A subchondral bone cyst was defined as a well-demarcated hypersignal, whereas a BML was an ill-defined hypersignal. The assessments of subchondral bone cysts and BMLs were performed on the MRI slice that yielded the greatest lesion size. The intensity and extent of cysts and BMLs were assessed in the medial and lateral tibiofemoral compartments and were graded as 0, absence of lesion; 1, mild to moderate lesion; and 2, severe (large) lesion. A reliability study done by using a two-reader consensus measure of a specific lesion size twice at a 6-week interval showed an r = 0.96, p < 0.0001 for subchondral bone cysts and r = 0.80, p < 0.001 for BMLs (test-retest Spearman correlation) [6]. The medial and lateral cyst and BML scores were each calculated as a sum of the scores for the tibial, femoral, and femoral posterior sites (scores 0 to 6). As a low prevalence of subjects was found with cyst scores >3 for the medial and >1 for the lateral compartment, we collapsed the scores to give a range of 0 to 3 for the medial and 0 to 1 for the lateral compartment.
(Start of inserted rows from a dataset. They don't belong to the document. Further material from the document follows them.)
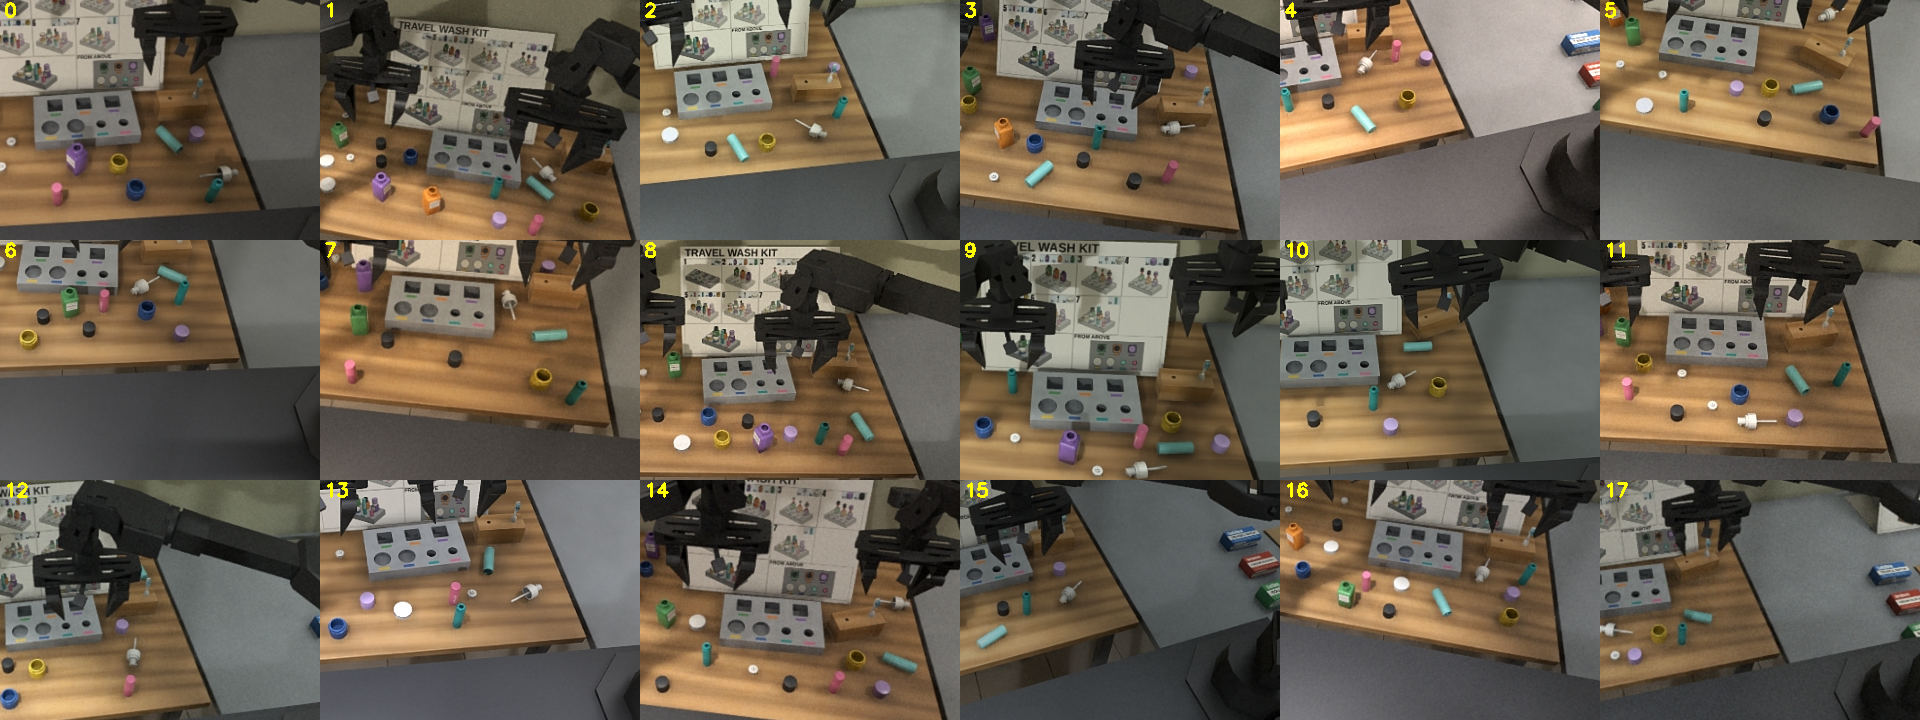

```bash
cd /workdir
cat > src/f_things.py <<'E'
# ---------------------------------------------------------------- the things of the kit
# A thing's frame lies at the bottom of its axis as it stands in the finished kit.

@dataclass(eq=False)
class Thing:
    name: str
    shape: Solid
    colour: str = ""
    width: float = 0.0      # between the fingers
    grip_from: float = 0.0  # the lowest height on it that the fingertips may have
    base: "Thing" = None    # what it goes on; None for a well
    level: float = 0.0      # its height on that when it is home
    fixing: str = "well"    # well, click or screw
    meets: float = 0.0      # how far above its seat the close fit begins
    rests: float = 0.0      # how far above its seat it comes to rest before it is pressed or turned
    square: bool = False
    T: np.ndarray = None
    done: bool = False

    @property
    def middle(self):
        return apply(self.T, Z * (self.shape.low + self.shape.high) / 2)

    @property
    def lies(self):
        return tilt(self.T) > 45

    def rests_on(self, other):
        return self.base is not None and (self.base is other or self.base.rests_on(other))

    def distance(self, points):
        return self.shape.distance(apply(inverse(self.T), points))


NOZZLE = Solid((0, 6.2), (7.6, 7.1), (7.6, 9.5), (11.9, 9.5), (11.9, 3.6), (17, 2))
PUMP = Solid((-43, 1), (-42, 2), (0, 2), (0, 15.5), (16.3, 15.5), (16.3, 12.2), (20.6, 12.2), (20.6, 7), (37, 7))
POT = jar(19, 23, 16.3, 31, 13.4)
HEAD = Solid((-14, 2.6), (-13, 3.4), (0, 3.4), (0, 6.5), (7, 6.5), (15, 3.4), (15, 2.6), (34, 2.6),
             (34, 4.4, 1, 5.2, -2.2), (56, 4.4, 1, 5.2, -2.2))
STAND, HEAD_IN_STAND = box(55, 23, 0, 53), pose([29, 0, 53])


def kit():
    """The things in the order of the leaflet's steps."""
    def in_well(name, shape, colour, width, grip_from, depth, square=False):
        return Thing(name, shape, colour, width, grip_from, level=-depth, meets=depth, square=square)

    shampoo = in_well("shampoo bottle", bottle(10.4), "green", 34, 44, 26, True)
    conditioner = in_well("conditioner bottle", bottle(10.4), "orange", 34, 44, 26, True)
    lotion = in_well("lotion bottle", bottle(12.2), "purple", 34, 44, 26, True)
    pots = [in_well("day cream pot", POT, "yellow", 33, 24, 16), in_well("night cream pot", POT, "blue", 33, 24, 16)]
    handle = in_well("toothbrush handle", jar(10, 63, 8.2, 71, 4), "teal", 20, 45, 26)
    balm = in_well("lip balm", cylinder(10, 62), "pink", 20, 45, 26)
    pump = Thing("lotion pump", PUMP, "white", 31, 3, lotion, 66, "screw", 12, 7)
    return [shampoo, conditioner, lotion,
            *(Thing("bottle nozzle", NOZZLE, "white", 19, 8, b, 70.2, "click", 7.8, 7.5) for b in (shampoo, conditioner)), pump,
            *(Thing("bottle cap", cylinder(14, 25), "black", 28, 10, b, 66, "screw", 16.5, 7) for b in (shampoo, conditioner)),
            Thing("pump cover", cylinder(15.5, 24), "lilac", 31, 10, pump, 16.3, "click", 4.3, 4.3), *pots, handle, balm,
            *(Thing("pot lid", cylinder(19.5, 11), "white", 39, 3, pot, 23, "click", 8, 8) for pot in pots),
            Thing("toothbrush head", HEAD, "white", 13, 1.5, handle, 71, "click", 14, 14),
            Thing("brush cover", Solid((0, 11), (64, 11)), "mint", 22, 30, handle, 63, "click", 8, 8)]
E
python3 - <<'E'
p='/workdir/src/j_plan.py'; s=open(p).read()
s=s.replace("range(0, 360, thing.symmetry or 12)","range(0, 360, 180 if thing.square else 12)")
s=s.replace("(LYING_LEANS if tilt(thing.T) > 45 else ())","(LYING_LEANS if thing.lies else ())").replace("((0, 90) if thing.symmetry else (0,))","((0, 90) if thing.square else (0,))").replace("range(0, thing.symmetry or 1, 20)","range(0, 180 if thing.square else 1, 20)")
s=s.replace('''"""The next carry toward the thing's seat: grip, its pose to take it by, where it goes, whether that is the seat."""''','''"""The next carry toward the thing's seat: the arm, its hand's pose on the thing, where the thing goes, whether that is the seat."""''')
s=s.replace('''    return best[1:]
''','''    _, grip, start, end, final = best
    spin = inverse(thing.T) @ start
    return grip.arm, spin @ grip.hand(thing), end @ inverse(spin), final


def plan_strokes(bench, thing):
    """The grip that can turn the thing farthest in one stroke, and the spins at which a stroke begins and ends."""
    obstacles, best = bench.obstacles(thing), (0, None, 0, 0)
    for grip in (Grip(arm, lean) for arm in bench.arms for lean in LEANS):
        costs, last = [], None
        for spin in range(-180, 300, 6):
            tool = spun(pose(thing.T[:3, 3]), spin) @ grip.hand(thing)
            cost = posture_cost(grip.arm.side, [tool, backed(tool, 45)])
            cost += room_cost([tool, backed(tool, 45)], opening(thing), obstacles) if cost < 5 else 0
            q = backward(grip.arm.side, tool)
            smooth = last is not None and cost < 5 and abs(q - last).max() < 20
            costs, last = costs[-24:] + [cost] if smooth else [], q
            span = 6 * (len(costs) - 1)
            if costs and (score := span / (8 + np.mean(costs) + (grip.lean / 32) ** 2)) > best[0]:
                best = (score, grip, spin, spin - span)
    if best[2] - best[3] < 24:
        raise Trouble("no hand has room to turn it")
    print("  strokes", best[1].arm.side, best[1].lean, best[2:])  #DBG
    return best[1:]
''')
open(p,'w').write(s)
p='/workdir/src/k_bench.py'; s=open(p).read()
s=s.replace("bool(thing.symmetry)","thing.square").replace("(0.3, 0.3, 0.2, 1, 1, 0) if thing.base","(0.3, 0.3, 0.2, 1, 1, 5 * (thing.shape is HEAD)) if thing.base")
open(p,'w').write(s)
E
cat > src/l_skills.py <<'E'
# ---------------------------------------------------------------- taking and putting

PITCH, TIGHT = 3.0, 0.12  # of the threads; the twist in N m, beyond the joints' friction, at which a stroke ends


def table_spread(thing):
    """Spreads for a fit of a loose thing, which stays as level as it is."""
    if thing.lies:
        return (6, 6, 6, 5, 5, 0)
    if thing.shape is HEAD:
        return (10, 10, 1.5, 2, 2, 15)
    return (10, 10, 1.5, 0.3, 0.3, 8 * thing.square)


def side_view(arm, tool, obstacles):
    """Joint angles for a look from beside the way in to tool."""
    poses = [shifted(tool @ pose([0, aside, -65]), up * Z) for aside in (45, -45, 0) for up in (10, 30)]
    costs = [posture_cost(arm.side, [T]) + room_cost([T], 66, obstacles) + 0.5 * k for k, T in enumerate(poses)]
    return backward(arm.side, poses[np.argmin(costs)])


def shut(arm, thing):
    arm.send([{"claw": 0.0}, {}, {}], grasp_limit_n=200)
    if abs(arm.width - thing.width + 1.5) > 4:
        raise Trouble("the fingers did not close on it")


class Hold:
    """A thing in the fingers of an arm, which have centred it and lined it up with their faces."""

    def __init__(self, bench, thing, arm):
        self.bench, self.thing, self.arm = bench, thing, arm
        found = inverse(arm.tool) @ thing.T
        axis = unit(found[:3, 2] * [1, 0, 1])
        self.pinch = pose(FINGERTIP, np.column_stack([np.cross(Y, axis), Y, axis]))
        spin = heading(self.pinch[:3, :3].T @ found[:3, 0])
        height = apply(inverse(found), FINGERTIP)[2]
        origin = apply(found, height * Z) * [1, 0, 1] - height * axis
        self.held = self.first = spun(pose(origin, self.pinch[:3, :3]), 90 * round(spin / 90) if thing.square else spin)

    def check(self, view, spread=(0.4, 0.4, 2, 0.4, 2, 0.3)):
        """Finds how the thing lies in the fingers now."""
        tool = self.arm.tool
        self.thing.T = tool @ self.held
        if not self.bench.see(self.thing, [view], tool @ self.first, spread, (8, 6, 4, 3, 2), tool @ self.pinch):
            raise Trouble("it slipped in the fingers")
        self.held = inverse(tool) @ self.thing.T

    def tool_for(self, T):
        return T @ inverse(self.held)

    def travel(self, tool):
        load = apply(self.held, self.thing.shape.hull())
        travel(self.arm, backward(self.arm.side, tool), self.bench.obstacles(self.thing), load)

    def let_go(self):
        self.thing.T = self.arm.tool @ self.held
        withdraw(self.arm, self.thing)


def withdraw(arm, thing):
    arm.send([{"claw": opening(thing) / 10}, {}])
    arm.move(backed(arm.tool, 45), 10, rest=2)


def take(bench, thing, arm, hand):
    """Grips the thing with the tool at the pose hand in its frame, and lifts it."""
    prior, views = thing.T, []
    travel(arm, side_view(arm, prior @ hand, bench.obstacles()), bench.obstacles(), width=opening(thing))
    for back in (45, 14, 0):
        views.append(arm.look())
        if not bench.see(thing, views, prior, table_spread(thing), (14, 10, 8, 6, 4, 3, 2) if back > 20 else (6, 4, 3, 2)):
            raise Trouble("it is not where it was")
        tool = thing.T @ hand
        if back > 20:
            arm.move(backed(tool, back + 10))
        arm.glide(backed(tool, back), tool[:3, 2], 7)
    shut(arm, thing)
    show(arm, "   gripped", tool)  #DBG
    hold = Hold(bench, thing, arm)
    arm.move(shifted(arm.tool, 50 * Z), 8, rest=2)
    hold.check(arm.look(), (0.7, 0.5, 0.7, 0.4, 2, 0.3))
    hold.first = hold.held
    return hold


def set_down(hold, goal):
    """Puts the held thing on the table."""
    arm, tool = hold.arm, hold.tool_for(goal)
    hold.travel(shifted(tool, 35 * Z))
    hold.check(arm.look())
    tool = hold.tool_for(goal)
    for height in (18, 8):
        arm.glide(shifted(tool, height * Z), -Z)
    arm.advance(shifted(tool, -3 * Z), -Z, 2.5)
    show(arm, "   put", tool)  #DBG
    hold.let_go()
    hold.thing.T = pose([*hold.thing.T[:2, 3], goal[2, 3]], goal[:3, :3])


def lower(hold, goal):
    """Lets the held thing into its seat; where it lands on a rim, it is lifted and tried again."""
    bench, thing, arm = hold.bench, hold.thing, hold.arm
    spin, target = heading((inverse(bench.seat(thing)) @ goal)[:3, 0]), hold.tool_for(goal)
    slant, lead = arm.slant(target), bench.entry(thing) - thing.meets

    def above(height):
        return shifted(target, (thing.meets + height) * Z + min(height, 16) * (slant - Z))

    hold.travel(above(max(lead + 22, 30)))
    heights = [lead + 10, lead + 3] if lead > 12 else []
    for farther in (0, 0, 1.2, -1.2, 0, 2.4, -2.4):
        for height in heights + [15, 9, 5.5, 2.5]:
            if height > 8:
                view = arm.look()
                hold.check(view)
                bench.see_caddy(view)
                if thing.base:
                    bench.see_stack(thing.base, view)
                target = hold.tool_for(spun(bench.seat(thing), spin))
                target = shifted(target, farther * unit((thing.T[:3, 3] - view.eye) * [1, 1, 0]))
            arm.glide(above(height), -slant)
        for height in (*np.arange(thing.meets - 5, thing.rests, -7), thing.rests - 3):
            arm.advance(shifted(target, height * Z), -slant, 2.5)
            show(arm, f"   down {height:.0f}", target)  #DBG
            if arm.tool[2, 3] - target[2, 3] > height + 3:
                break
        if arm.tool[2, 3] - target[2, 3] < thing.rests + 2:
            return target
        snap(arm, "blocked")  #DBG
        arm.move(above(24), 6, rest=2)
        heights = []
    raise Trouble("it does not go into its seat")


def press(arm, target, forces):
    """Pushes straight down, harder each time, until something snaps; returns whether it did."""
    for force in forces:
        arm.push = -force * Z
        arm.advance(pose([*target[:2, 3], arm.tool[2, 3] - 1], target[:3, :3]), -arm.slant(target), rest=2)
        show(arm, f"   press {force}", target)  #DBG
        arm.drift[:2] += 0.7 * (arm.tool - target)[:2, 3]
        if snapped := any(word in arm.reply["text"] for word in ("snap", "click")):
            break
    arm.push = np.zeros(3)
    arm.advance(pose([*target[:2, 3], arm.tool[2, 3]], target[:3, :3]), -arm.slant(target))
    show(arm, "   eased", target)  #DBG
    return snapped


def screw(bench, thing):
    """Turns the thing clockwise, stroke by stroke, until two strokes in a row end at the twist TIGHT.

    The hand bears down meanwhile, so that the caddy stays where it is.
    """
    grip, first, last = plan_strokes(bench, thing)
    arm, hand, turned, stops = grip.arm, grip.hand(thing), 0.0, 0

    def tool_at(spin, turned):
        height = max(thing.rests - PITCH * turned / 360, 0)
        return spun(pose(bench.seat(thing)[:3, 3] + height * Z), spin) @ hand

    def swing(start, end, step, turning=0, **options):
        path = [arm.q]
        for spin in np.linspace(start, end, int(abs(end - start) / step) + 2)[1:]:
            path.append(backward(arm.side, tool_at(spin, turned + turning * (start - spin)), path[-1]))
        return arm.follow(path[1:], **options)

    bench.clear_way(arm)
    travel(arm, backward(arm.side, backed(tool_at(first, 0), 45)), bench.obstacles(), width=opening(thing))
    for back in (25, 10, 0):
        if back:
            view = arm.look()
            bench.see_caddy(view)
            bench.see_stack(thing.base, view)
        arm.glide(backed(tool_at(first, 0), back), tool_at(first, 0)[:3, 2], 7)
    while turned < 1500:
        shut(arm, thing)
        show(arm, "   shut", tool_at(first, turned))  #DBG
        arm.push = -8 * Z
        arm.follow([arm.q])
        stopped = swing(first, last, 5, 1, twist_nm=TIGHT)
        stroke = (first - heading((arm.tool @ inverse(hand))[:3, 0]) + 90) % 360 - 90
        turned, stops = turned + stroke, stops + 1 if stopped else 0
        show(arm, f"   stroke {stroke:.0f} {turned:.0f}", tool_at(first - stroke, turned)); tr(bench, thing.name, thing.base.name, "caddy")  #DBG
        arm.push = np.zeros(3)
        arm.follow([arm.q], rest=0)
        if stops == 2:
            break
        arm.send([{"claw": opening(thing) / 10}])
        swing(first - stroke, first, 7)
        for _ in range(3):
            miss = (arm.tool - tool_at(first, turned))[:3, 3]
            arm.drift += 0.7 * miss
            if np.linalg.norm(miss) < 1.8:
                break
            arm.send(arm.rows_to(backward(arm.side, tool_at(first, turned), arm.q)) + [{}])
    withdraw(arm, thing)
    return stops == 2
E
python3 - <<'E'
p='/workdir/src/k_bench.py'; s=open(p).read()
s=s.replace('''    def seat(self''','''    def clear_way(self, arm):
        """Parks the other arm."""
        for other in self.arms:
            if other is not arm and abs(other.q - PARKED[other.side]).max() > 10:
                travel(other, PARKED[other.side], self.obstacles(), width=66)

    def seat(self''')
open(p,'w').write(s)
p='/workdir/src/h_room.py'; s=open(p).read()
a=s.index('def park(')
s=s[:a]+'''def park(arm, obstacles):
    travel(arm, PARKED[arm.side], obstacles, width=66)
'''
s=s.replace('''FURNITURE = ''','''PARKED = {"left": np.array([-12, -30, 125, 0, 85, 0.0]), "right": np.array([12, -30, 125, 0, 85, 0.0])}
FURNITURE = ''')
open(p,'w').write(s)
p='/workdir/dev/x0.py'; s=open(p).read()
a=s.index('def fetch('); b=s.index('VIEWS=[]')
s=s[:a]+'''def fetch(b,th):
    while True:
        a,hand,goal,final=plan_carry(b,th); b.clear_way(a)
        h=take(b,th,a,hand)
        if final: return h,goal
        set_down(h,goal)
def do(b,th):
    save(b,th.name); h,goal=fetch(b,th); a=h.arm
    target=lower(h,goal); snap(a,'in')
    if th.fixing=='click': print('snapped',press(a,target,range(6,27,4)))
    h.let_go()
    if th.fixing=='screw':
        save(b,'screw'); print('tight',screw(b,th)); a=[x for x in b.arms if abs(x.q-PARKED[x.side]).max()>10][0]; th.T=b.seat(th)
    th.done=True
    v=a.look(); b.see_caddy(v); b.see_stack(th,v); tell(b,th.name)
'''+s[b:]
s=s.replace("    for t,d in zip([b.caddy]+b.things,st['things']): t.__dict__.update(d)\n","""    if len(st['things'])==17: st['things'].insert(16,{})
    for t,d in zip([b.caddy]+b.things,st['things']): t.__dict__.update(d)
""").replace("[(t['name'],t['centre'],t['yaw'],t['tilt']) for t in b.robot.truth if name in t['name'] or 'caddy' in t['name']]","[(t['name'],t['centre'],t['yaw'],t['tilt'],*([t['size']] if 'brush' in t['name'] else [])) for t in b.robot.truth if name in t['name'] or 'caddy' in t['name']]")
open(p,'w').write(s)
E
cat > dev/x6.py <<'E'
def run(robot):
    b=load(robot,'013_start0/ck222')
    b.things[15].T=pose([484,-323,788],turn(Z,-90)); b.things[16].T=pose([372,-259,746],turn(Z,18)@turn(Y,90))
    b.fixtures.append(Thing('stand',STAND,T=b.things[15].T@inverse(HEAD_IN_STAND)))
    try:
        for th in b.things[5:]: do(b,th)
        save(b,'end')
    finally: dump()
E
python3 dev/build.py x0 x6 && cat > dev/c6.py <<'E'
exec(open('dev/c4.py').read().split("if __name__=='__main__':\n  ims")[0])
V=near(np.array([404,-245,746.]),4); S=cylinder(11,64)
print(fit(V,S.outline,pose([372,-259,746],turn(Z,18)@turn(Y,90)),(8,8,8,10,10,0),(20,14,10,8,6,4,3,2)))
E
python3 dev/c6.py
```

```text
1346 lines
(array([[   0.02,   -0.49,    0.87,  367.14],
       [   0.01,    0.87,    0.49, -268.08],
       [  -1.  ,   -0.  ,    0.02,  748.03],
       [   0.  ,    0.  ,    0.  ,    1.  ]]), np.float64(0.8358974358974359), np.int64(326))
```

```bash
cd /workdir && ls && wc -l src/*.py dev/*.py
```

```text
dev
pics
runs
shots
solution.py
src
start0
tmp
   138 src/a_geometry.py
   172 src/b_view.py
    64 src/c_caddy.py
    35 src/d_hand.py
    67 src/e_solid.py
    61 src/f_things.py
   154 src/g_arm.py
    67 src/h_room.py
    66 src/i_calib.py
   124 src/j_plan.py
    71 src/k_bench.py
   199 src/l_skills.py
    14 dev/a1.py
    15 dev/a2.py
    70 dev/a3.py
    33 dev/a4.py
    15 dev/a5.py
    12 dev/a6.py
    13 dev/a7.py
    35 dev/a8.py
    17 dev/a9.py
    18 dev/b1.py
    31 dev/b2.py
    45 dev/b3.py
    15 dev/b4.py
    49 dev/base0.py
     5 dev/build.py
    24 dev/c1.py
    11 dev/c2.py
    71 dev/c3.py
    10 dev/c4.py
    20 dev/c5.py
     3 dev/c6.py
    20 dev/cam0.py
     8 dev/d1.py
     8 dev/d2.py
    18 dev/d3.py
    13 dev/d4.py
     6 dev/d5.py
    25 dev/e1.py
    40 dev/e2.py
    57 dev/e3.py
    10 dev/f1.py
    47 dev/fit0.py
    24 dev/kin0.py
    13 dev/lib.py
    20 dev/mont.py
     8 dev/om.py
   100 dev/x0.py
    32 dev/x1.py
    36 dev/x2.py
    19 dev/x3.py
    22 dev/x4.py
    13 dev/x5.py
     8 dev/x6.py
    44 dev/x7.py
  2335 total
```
Identification of knee replacement
At year 4, all subjects were contacted and asked whether they had undergone a knee replacement because of OA of the same knee in which they had a baseline MRI. This was confirmed by contacting the treating physician in all cases.
Statistical analysis
Descriptive statistics for characteristics of the subjects were tabulated. Annual percentage change in cartilage volume was calculated by cartilage change (follow-up cartilage volume subtracted from initial cartilage volume) divided by initial cartilage volume and time between MRIs. Outcome variables (baseline tibial cartilage volume and annual percentage change in tibial cartilage volume) were initially assessed for normality and were found to approximate normal distribution. Estimated marginal means was used to explore the cross-sectional relationship between subchondral bone cysts and tibial cartilage volume at baseline, and longitudinally, the relationship between baseline subchondral bone cysts and annual percentage tibial cartilage volume loss. Logistic regression was used to examine the relationship between baseline subchondral bone cysts and risk of knee-joint replacement over a 4-year period. All analyses were performed by using the SPSS statistical package (version 16.0.0; SPSS, Cary, NC), with a P value < 0.05 considered statistically significant.